I’m carrying my daughter’s daughter! Grandmother, 58, is 32-year-old daughter’s surrogate after she suffered a DOZEN failed pregnancies

I’m carrying my daughter’s daughter! Grandmother, 58, is 32-year-old daughter’s surrogate after she suffered a DOZEN failed pregnancies

150 150 Surrogacy in Russia and Abroad

Utah resident Julia Navarro, 58, is looking forward to being a grandmother for the first time, but doubly so because she will be the one in the delivery room actually giving birth to the baby girl.

After three years and about a dozen failed pregnancies, Ms Navarro’s 32-year-old daughter Lorena McKinnon and her husband Micah were getting desperate to start a family.

They tried in-vitro fertilization but that failed too. When they reached out to a friend to be a surrogate, the woman dropped out after learning how complicated the process would be.

Seeing that her daughter had hit a wall, Ms Navarro stepped up and volunteered to be the couple’s surrogate.

‘As a family, we have to help each other,’ Ms Navarro told the Salt Lake Tribune .

But being past her prime pregnancy years meant she had a lot of work to do to get her body ready for baby.

For three months leading up to the incubation, Ms Navarro had to take hormone shots every day – leaving her bruised and bleeding.

Under Utah’s 2005 Parentage Act, the couple and surrogate also had to go through three months of counseling and sign a series of official contracts.

‘The psychologists wanted to make sure we knew what we were getting into — that we were mentally prepared,’ Mrs McKinnon said. ‘Mostly, surrogacy contracts are with people you don’t know. It was weird to have a contract with my mom.’

Mrs McKinnon estimates that surrogacy usually costs $60,000 and that she and her husband have been able to save $30,000 with her mother volunteering to carry the child. The rest they’ve paid for by taking out loans, including some money borrowed from mom.

The money and painful preparation was worth it in the end however, when the first embryo suprisingly took. Doctors had estimated that there was a 45 per cent chance of Ms Navarro getting pregnant with her age.

Other than that the pregnancy has been easy, especially since the young couple moved into Ms Navarro’s small house to help her out.

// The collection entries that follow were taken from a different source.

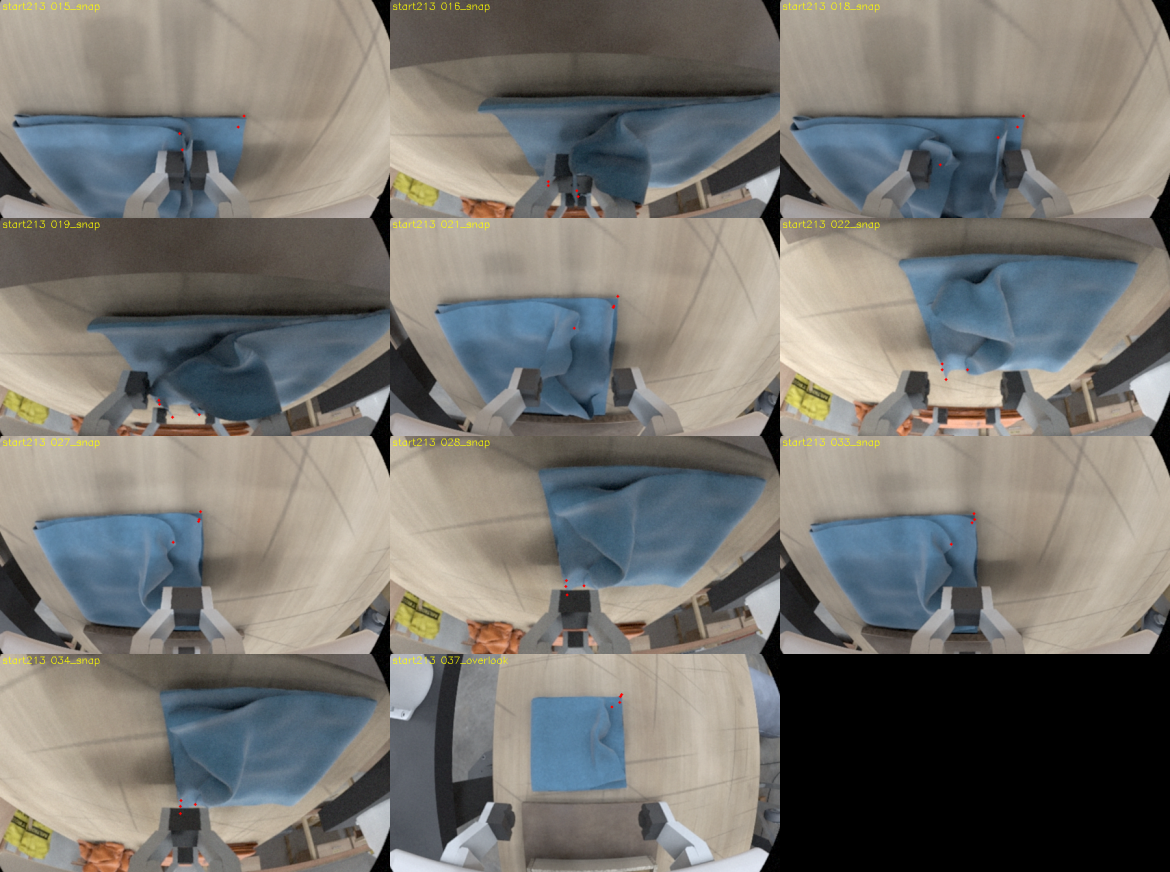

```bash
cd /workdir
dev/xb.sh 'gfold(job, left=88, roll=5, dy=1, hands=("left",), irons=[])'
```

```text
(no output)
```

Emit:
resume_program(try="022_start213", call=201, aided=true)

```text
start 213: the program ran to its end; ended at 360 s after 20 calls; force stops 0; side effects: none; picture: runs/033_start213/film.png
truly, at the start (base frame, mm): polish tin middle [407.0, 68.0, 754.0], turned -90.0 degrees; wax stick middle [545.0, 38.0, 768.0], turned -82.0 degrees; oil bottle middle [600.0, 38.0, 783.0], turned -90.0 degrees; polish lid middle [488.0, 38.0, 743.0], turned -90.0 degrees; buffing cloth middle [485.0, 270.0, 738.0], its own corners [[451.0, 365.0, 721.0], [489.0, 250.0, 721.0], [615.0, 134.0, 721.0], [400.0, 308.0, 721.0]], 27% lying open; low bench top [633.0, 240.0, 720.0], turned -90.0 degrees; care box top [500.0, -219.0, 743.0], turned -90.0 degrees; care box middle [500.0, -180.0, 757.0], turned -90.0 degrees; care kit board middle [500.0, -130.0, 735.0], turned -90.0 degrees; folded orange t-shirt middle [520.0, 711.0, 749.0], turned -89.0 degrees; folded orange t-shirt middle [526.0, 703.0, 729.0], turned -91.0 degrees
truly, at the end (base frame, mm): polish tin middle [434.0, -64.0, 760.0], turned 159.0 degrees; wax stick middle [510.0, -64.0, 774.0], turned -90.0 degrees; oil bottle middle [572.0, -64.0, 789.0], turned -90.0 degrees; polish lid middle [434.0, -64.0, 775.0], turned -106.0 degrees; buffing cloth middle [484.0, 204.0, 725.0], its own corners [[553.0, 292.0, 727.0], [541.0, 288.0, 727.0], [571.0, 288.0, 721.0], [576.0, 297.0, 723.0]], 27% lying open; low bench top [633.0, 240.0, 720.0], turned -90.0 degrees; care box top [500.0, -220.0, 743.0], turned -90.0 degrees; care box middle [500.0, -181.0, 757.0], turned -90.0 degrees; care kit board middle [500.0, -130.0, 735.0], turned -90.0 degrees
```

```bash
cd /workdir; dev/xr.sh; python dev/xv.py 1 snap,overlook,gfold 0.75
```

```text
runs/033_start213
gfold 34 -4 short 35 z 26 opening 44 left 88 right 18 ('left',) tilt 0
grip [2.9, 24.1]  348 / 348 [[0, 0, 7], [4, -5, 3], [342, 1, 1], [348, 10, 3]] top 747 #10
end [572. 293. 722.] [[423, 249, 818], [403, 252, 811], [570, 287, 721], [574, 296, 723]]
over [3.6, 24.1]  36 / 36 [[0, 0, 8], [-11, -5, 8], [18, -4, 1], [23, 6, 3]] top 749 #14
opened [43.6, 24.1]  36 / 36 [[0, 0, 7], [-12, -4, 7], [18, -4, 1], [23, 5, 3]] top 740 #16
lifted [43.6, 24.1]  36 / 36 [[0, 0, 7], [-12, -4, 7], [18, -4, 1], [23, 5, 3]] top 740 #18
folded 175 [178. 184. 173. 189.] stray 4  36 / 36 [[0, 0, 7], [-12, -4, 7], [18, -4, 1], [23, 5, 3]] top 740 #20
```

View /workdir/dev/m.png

She hasn’t had any morning sickness or discomfort and up until recently was able to work three 12-hour shifts at the hospital in her job as a nurse’s aide.

In fact, her daughter seems to be worrying about the pregnancy more than her, constantly reminding her that she needs to drink more water, stay away from peas and not cross her legs because it will hurt her circulation.

Ms Navarro has to remind her daughter that she’s gone through two successful pregnancies and knows ‘how to do it, thank you very much’.

The family is now anxiously awaiting the baby’s birth, which is due in a few weeks. They plan to name the girl Myla Juliette McKinnon.

Ms Navarro has been so moved by the experience that she hopes to do even more good with the baby’s birth.

‘I was praying, “If this baby works, I am going to help others,”‘ she said. ‘I would like to donate some of the money from my baby shower [January 12] to children in Peru who don’t have parents or moms or dads who need help.’